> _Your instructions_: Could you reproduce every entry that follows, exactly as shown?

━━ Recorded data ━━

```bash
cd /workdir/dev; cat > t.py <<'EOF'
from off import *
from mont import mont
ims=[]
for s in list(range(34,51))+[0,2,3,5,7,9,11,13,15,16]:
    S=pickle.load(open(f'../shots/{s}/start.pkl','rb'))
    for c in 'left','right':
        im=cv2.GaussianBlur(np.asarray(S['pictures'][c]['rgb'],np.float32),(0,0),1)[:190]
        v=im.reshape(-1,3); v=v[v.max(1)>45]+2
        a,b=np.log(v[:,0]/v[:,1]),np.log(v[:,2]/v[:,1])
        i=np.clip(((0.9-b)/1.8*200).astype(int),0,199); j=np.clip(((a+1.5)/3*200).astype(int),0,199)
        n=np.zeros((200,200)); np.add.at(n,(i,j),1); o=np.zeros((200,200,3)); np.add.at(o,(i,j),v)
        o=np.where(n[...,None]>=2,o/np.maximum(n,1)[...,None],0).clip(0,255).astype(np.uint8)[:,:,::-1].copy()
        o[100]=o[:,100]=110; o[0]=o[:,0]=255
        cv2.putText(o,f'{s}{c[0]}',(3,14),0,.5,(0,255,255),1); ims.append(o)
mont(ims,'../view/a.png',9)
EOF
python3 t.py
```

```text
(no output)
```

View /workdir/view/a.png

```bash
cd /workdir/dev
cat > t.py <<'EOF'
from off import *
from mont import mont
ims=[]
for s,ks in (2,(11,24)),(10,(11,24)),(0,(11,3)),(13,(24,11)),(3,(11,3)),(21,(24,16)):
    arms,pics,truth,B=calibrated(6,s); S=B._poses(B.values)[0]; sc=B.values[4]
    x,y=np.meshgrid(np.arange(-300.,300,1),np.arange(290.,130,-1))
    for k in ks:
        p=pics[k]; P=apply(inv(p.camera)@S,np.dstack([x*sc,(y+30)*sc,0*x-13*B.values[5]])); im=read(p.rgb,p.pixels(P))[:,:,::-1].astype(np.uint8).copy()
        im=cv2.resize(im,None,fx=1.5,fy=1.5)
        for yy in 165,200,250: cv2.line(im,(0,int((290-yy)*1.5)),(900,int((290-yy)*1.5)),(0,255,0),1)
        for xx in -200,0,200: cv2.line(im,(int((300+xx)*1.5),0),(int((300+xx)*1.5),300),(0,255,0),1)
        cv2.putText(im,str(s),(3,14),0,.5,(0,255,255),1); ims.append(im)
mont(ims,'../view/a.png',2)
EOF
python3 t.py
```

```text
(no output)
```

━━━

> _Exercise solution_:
```bash
cd /workdir/dev; cat > t.py <<'EOF'
from off import *
from mont import mont
ims=[]
for s in list(range(34,51))+[0,2,3,5,7,9,11,13,15,16]:
    S=pickle.load(open(f'../shots/{s}/start.pkl','rb'))
    for c in 'left','right':
        im=cv2.GaussianBlur(np.asarray(S['pictures'][c]['rgb'],np.float32),(0,0),1)[:190]
        v=im.reshape(-1,3); v=v[v.max(1)>45]+2
        a,b=np.log(v[:,0]/v[:,1]),np.log(v[:,2]/v[:,1])
        i=np.clip(((0.9-b)/1.8*200).astype(int),0,199); j=np.clip(((a+1.5)/3*200).astype(int),0,199)
        n=np.zeros((200,200)); np.add.at(n,(i,j),1); o=np.zeros((200,200,3)); np.add.at(o,(i,j),v)
        o=np.where(n[...,None]>=2,o/np.maximum(n,1)[...,None],0).clip(0,255).astype(np.uint8)[:,:,::-1].copy()
        o[100]=o[:,100]=110; o[0]=o[:,0]=255
        cv2.putText(o,f'{s}{c[0]}',(3,14),0,.5,(0,255,255),1); ims.append(o)
mont(ims,'../view/a.png',9)
EOF
python3 t.py
```

```text
(no output)
```

View /workdir/view/a.png

```bash
cd /workdir/dev
cat > t.py <<'EOF'
from off import *
from mont import mont
ims=[]
for s,ks in (2,(11,24)),(10,(11,24)),(0,(11,3)),(13,(24,11)),(3,(11,3)),(21,(24,16)):
    arms,pics,truth,B=calibrated(6,s); S=B._poses(B.values)[0]; sc=B.values[4]
    x,y=np.meshgrid(np.arange(-300.,300,1),np.arange(290.,130,-1))
    for k in ks:
        p=pics[k]; P=apply(inv(p.camera)@S,np.dstack([x*sc,(y+30)*sc,0*x-13*B.values[5]])); im=read(p.rgb,p.pixels(P))[:,:,::-1].astype(np.uint8).copy()
        im=cv2.resize(im,None,fx=1.5,fy=1.5)
        for yy in 165,200,250: cv2.line(im,(0,int((290-yy)*1.5)),(900,int((290-yy)*1.5)),(0,255,0),1)
        for xx in -200,0,200: cv2.line(im,(int((300+xx)*1.5),0),(int((300+xx)*1.5),300),(0,255,0),1)
        cv2.putText(im,str(s),(3,14),0,.5,(0,255,255),1); ims.append(im)
mont(ims,'../view/a.png',2)
EOF
python3 t.py
```

```text
(no output)
```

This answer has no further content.